Gene complexity in eukaryotic genomes
One of the most challenging issues of molecular biology is the concept of gene. Although remarkable technological advances and improved knowledge of eukaryotic genomes, we do not know yet the exact number of genes for any available eukaryotic organism. As a consequence, it is basic to adopt an operative gene definition in order to uncover unexplored genomic information. Bioinformatics and computational techniques are indispensable to pursue such challenging task. They enable researchers to detect and improve gene structures as well as explore and investigate post-transcriptional phenomena as alternative splicing and RNA editing that greatly increase the complexity of eukaryotic genomes. Here I present an overview of the actual concept of gene as well as computational methodologies to investigate alternative splicing and RNA editing by recent sequencing technologies.
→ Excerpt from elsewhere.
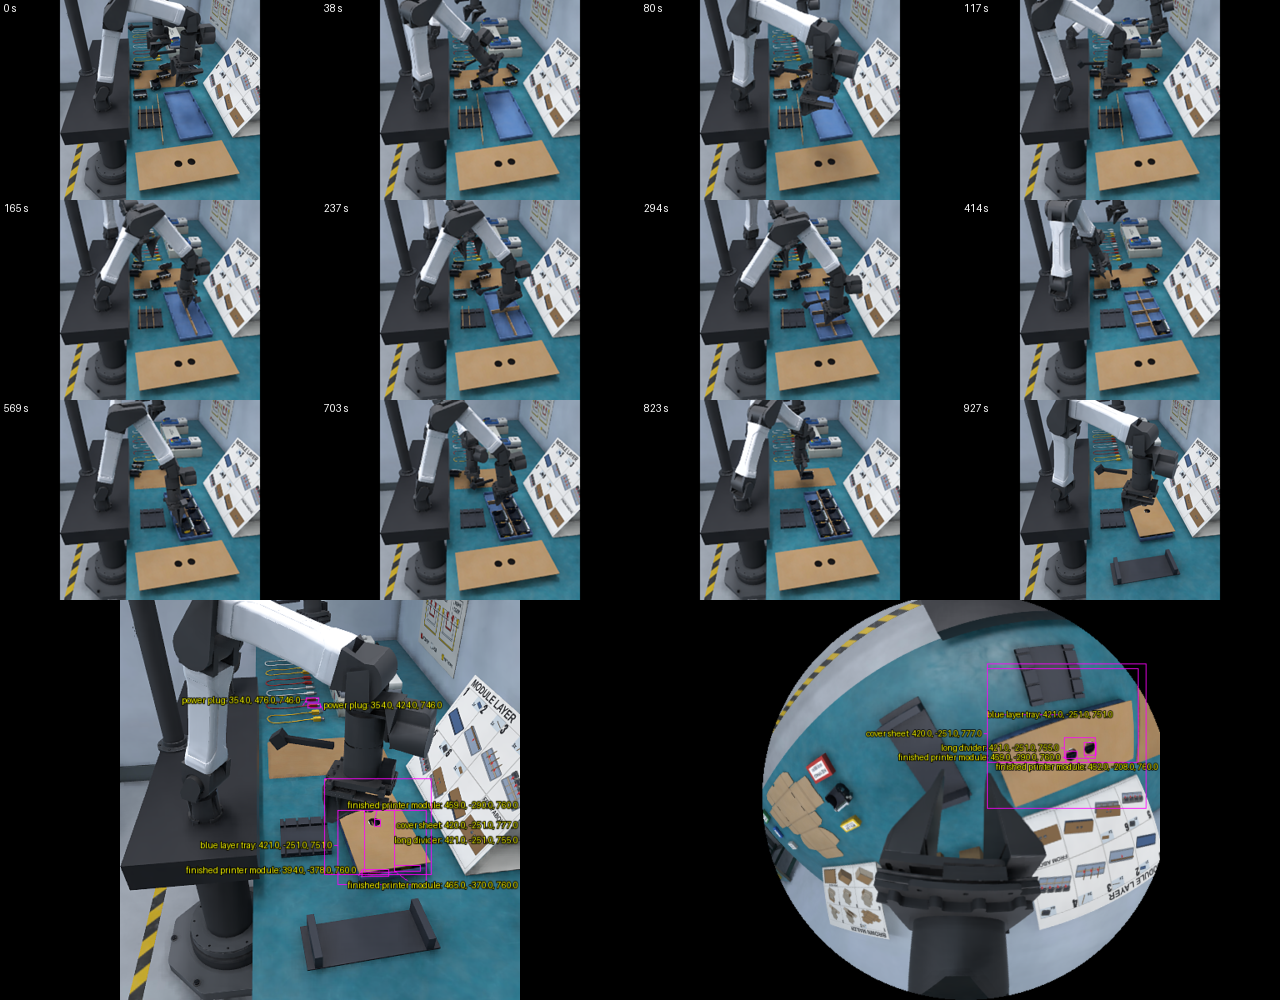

Techniques for the inference of large-scale gene networks
Gene expression regulation is a complex process involving many actors at different stages (chromatin structure, mRNA transcription and degradation, post-transcriptional modifications, translation). Therefore, only small subsystems have been presently characterized with a detailed model, and to analyse the overall combination of regulations a high-level simplification is used, called gene network, where each gene-gene interaction may represent a complex cascade of molecular events. A variety of methods to infer gene networks from gene expression datasets will be described, together with established tools to validate their performances.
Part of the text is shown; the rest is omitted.